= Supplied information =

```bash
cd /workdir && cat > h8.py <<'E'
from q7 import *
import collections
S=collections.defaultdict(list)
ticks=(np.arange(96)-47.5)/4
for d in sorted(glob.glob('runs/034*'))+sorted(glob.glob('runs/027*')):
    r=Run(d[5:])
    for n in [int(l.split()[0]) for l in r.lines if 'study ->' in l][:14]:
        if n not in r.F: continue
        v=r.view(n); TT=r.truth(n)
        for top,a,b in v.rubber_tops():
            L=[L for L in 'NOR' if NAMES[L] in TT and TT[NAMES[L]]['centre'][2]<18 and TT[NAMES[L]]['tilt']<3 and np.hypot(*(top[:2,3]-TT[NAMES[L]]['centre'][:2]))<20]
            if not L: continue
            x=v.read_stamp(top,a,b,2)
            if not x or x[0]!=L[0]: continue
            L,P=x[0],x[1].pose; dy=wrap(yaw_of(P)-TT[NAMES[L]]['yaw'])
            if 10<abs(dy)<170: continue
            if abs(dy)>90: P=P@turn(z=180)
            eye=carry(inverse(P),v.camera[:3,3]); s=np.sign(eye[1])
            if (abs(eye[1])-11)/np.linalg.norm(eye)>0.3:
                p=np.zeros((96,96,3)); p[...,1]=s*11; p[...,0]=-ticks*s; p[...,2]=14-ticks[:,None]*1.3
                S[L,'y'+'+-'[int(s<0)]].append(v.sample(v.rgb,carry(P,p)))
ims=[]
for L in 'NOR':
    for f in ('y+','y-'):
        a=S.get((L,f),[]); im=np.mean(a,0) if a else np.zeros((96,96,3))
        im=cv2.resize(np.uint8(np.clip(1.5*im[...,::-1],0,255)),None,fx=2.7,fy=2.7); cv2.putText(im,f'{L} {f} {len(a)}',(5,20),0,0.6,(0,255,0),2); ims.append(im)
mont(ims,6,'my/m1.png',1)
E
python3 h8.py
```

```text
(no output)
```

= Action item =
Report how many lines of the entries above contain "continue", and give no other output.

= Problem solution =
4